I think people really want to believe in AI’s power to change the world partially because they also believed that about social media. Instead, we all ended up with no friends, addicted to the same 3-4 streaming shows, and frustrated that our 20s passed us by while we were scrolling. AI feels like a chance to rewrite our story. And I suspect Big Tech feels similarly…which is concerning.
I’m 37. My entire life, Big Tech has done one thing consistently: Used the word “inevitable” as a pretext to slowly causing me to own nothing and pay for the privilege. The religion of Silicon Valley is a hellfire and damnation altar call, and speaking for myself, I’m not gonna walk the aisle again. If AI destroys my life, it’ll be because for once, the people incapable of moral feeling got it right. So be it. But it won’t be because I get intimidated every 5 years by the voice coming from behind the curtain



I will say that you are uniquely in a very very human-centric profession: acquisitions editor, cultural commentator. You are uniquely rewarded for having good instincts and good taste. It is certainly true that your work would be the last kind of job affected by AI directly. But in law, design, customer service, HR, driving, some kinds of education, etc etc… it will be a very different story. It will not all be bad or all be good, but it will change everything.

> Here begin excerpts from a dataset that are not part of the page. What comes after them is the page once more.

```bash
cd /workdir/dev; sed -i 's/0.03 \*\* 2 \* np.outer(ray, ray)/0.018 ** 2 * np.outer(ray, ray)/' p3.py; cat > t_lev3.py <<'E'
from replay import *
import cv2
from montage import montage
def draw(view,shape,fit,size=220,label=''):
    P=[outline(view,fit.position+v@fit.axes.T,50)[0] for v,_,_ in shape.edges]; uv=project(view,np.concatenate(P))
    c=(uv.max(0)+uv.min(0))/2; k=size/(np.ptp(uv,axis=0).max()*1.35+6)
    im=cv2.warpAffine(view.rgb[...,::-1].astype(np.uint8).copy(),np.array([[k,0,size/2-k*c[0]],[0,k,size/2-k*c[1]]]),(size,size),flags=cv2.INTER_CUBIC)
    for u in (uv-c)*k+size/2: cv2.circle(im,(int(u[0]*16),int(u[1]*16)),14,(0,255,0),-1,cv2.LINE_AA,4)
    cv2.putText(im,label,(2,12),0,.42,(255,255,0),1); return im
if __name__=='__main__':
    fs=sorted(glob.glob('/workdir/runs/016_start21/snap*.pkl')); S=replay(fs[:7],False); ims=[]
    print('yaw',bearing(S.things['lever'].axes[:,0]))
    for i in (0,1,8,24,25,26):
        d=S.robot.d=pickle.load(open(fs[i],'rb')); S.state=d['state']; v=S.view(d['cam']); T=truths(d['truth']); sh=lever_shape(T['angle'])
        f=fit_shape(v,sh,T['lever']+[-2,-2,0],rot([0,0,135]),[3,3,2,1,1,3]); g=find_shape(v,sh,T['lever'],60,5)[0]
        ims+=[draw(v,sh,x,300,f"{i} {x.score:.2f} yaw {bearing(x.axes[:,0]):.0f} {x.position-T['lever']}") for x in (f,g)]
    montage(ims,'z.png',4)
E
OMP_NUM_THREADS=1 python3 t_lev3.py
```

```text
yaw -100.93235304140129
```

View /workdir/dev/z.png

You: "Have you seen what the latest models can do?” In most cases, the answer is no, I haven’t. ... Pointing out to me the power of the models when I say I don’t want to live in Big Tech’s kingdom is like showing me how sleek and efficient a Glock is when I lament violence."
Matt: "Part of the problem is that most people are using the free version of AI tools. The free version is over a year behind what paying users have access to. Judging AI based on free-tier ChatGPT is like evaluating the state of smartphones by using a flip phone."
You freely admit that you're writing from a position of voluntary ignorance, which is exactly what Matt Shumer warns against doing.
I don't want to live in Big Tech's kingdom either. But what you're doing here is like confidently declaring that the loud purring at the door is a dozen housecats and not a lion. If you can really live without ever opening the door, I guess it doesn't matter. But most of us can't. And we'd like to look through the peephole before we do. To unwrap the metaphor, what would "never opening the door" look like in the modern world? Think the Amish. Even the most countercultural among us aren't the Amish.